At the graduation ceremony at the Rose Theatre, director of Kingston International, Dr Heather Forland said: "There may have been a loss to architecture, but there was clearly a gain to the world of music."

Eason Chan delighted the crowd of graduates and their families by bursting into an impromptu rendition of Monty Python's 'Always Look on the Bright Side of Life' as he picked up his award. "Following your dreams is important but following your heart is vital," he said. "When I first received the invitation, I was flattered but I didn't think I deserved it as I hadn't finished my degree. But then, I showed the letter to my father and he said he always felt I'd owed him a degree in return for the excellent education he had paid for. The more I thought about it, the more I realised what a wonderful honour and brilliant recognition of my achievement in music this is."

At a packed press conference in the Rose Theatre Studio after the graduation ceremony, Vice-Chancellor Professor Julius Weinberg said Kingston was proud to honour such a successful former student. "I am delighted to have someone here who really exemplifies the values of the University," he said. "Not just his position, but also a singer, an actor and a philanthropist." Julius went on to point out to the assembled press that Eason has always been a high achiever: "Kingston's School of Architecture is amongst the best 50 architecture schools in the world – so he did pretty well to get a place here."

Eason Chan was clearly emotional about this latest achievement, saying: "I'm still not quite used to being called Dr Chan or Dr Eason. This Honorary Doctorate gives me something to look forward to now, and more of a responsibility to do well. Education is one of the most important things for the world, and I will keep learning, and try to be a good doctor."

As well as questions from the press, the conference gave a few new graduates the chance to speak to Eason. When former KUSU president TJ asked him for practical advice for young musicians, the new hon doc said: "For performing artists it's very hard for us to be sensible. We're emotional and sensitive. Meditation is very important, and exercise. Learn to focus. Follow your heart when you do it. Try spending 15 minutes to yourself today to clear your mind and your heart."

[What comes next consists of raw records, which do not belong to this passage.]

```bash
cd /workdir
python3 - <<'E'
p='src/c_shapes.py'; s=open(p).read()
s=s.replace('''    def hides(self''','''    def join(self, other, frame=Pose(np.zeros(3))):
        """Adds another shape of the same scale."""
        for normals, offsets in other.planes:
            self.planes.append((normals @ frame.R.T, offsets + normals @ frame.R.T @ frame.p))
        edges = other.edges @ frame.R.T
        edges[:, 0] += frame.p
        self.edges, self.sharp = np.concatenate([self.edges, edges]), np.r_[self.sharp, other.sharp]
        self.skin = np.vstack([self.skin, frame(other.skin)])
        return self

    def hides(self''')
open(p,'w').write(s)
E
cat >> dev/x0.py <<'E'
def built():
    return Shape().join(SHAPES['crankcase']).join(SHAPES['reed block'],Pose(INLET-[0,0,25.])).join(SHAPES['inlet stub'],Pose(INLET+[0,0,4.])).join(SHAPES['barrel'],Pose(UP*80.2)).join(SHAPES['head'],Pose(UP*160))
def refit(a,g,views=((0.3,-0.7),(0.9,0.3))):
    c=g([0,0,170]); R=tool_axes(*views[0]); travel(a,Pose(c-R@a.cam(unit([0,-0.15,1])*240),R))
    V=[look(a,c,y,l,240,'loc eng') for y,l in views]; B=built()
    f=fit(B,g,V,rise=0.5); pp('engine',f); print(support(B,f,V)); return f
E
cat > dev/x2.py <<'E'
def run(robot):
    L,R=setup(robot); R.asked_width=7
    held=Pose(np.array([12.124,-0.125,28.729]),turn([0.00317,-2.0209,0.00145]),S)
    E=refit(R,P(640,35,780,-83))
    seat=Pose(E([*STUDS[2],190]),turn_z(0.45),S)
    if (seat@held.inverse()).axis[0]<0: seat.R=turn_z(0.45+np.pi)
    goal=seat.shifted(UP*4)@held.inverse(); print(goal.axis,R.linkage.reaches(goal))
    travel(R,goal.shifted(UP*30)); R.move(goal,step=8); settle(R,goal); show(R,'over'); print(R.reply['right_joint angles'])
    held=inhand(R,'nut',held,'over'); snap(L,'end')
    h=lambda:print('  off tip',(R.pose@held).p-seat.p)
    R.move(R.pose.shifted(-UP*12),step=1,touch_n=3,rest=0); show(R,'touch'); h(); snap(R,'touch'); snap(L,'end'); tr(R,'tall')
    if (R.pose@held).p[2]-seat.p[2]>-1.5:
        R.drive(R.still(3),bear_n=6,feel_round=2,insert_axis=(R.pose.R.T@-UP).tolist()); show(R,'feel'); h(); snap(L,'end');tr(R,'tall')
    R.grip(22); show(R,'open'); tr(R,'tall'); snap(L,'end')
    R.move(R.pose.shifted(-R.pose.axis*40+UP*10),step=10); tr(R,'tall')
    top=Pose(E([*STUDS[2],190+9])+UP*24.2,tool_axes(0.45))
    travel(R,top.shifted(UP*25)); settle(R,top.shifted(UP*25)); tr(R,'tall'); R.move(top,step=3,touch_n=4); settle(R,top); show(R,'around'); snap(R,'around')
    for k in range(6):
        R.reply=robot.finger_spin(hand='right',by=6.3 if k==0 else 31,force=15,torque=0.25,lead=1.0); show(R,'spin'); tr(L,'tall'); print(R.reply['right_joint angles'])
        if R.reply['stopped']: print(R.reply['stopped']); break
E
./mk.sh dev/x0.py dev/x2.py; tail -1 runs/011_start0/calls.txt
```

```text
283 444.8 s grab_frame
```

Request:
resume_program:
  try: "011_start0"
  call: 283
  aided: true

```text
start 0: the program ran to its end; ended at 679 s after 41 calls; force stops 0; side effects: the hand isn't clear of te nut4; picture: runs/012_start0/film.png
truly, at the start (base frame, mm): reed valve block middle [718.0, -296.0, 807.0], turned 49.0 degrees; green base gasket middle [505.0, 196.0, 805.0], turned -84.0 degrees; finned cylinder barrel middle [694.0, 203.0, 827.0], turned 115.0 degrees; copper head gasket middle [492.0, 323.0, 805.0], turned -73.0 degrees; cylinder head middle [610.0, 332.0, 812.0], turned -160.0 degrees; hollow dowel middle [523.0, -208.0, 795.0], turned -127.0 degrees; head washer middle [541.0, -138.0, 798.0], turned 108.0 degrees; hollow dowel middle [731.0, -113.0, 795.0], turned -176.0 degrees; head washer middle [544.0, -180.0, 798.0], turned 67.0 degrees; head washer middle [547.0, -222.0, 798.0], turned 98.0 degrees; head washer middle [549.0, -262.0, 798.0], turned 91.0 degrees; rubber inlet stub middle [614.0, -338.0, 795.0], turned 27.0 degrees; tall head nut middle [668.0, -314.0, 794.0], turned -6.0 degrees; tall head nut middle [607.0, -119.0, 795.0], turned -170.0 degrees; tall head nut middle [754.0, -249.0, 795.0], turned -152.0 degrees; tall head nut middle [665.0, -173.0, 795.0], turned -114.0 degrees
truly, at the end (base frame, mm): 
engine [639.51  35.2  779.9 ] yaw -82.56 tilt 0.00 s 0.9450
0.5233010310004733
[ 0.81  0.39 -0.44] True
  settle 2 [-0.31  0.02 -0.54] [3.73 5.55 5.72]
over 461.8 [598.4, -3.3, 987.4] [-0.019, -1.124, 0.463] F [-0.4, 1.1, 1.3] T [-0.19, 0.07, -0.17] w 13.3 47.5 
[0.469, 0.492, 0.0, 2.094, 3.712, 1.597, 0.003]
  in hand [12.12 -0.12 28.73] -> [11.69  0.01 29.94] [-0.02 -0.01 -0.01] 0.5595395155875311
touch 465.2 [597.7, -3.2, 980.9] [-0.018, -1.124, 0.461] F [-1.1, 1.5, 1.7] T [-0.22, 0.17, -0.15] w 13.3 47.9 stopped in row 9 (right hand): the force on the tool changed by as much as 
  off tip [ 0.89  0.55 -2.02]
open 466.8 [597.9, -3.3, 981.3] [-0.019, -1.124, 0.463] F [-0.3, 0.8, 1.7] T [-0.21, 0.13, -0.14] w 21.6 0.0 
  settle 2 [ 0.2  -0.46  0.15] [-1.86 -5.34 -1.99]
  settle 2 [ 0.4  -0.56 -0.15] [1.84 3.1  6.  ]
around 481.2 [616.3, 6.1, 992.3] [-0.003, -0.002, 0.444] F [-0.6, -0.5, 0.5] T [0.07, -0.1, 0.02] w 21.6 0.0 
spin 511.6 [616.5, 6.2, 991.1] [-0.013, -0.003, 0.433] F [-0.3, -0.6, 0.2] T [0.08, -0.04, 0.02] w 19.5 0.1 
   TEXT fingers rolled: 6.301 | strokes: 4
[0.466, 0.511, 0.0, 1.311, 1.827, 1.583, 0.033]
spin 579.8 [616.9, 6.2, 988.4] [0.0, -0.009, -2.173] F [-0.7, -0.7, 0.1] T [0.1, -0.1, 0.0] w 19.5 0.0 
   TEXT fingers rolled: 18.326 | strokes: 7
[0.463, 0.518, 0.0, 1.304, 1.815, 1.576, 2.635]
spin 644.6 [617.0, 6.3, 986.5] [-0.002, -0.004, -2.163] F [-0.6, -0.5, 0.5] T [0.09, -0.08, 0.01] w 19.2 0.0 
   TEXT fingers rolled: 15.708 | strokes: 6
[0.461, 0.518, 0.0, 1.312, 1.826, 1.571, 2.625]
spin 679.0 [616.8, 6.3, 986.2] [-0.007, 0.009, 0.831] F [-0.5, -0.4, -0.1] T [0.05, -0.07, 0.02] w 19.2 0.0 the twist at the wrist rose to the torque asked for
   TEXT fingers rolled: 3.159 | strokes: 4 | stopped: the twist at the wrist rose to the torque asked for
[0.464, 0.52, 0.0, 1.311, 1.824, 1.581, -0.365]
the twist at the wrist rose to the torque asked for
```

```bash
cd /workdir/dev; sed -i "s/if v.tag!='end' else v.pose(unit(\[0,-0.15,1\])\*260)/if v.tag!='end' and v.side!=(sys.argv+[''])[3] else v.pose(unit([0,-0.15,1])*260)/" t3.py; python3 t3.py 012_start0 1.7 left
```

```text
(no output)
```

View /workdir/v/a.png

Eason Chan says honorary doctorate is a wonderful honourBo Lin, who had just graduated with a Film Making MA said: "It was amazing to graduate alongside Eason. I loved his speech. It was a big surprise, and I think it's an important thing for China and Asia. I am a fan of his, not just his music, but his style and his personality. He's a good guy." Bo Lin attended the graduations with his girlfriend, current Fashion and Creative Economy MA student Si Chen, who chose to come to Kingston because Eason Chan had attended the University.

Half an hour after the press conference Eason Chan was still talking to new Kingston graduates and fans outside the theatre and reports of his award were starting to appear on news sites around the world.